Sunday, May 25, 2014

The Wyvern Flies Again, No Thanks To Labour

News reaches us of a groundbreaking initiative by Wessex Society, the cultural association devoted to promoting our region’s identity.  To mark St Ealdhelm’s Day, which falls today, the Society offered Wyvern flags to all the county and unitary authorities in Wessex to fly outside their offices.

There has been a good take-up from county councils – Dorset, Isle of Wight, Somerset, Wiltshire – and some of the unitary districts – the Borough of Bournemouth, the City & County of Bristol, South Gloucestershire (who have two offices and so requested two flags), and the Royal Borough of Windsor & Maidenhead.  Six of our eight shires are therefore included.  Wyvern flags are also flown, or have been flown recently, by the town councils in Wantage and Weston-super-Mare and at Oxford Castle and Winchester University.  Today’s omissions are mainly around the peripheries, where identity could be expected to be weaker, so give them time, but what happened to Hampshire County Council?  Are they trying to tell us that Winchester isn’t in Wessex?  How stupid do they want to look?

We are also told that Eric Pickles’ Department for Communities & Local Government planned to fly the Wyvern again this year outside their London headquarters but discovered, too late, that they had mislaid the flag.  You can just imagine what Malcolm Tucker in The Thick of It would make of that.

While the political niche we fill is necessarily a narrow one – at this stage in the development of Wessex consciousness – the success of Wessex Society’s initiative should now silence those who insist that Wessex doesn’t exist at all and that there is no wider sense of identity into which a Wessex political movement can potentially tap.

What the initiative also reveals is where the real threat to Wessex lies.  Positive responses were received from half the county councils but only a quarter of the unitary districts.  Many unitaries are urban and three of them are controlled by Labour.  The overall response rate across Wessex was 33%; the response rate from Labour-run councils was precisely nil.  Nothing from Plymouth or Reading, while Southampton just dithered indefinitely.

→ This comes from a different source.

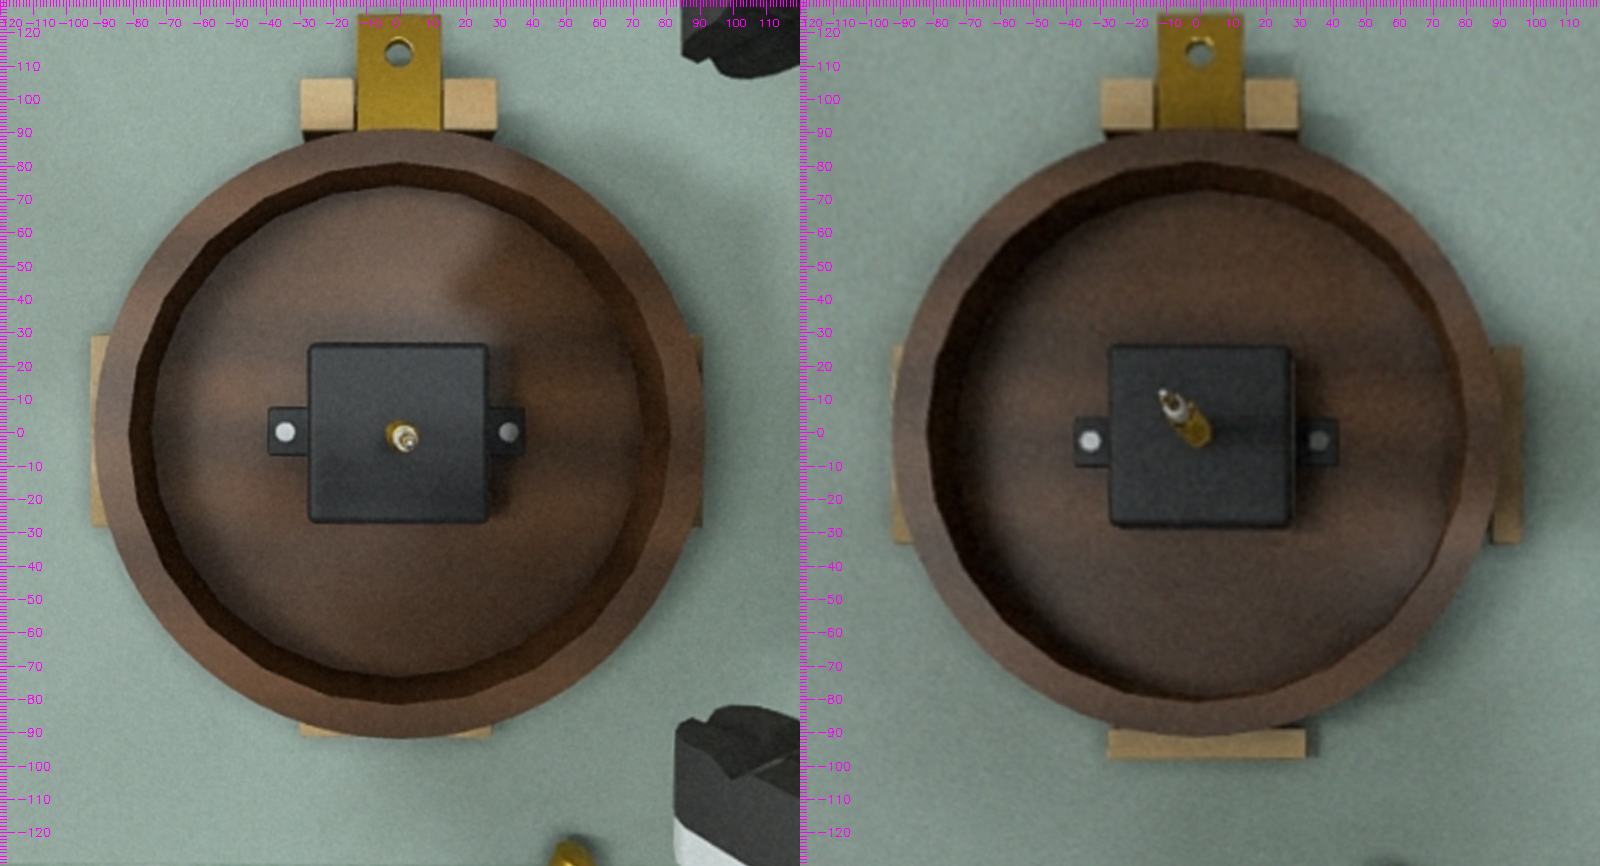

Why?  The Labour movement is happy to come to Tolpuddle once a year; the RMT union’s Wessex branch even takes part with a gurt big wyvern on its banner.  Labour in government did nothing to lift the ban on our flag, leaving it to Eric Pickles to restore our freedom to fly.  But that’s history now.  Surely they’ve moved on?  So why the sour-faced refusal to join in the fun today?  Would Labour refuse to fly the Welsh dragon or the Scottish saltire in their respective home territories?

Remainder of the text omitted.